The problem is actually with the sign of the exponential term, causing a shift to the left/right in the time domain.
Here is my code:
overlap_freq = tf_freqs(ff_start(2)):wish_df:tf_freqs(ff_stop(2));
tf_ff = S21(ff_start(2):ff_stop(2))/2 ./ ...
(exp(-1i*2*pi.*overlap_freq./cst_C0.*cst_dist) ./ cst_dist)' ./ ... Changed -1i*... to 1i*... (MATLAB shifts to right with exp(i*f) instead of to left)
(-2.*1i.*cst_C0./overlap_freq./cst_Z_c)' ./ ...
(cst_Z_L ./ (cst_Z_L+Z_R(ff_start(2):ff_stop(2)))) ./ ...
HORN_E_pattern(ff_start(3):ff_stop(3))';
ff_y2_f = in_y1_fft(ff_start(1):ff_stop(1)).*tf_ff;
ff_y2_f = [zeros(ff_start(1),1); ff_y2_f];
% ---------------------------------------------------------------------
% Add zero padding to get same time domain resolution as input signal
wish_dt = in_dt;
wish_Fs = 1/wish_dt;
wish_N_t = round(wish_Fs/wish_df);
wish_add_t = round(wish_N_t/2) - length(ff_y2_f); % wish_N_t / 2 because of only half of the spectrum is given with S-parameters
ff_y2_f = [ff_y2_f; zeros(wish_add_t,1)];
% ---------------------------------------------------------------------
% Calculate time domain pulse
ff_y2_f = [ff_y2_f; conj(flipud(ff_y2_f(1:end-1)))];
ff_y2 = ifft(ff_y2_f);
So in the top statement (tf_ff = ...) I divide by an exponential of the form exp(-j*f*t0), which is the same as multiplying by exp(j*f*t0).

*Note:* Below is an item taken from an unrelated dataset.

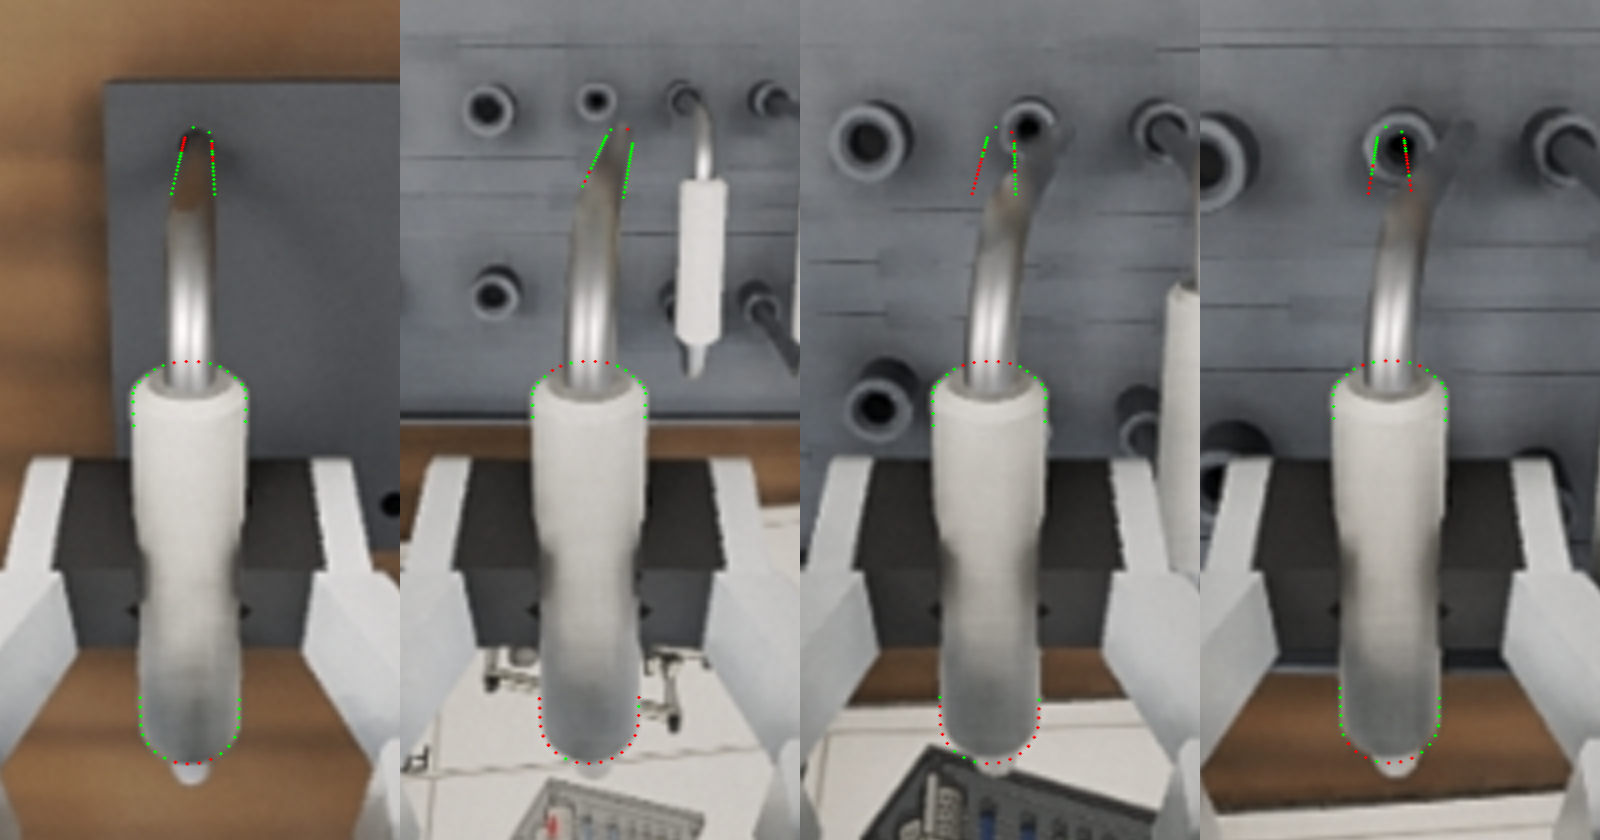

As such a shift to the left would be expected in the time domain. However, when plotting the result, the signal has shifted to the right.
Star Strider
Star Strider on 19 Oct 2016
That may depend on how the transform was originally calculated. I would just go with what works and be happy with the result.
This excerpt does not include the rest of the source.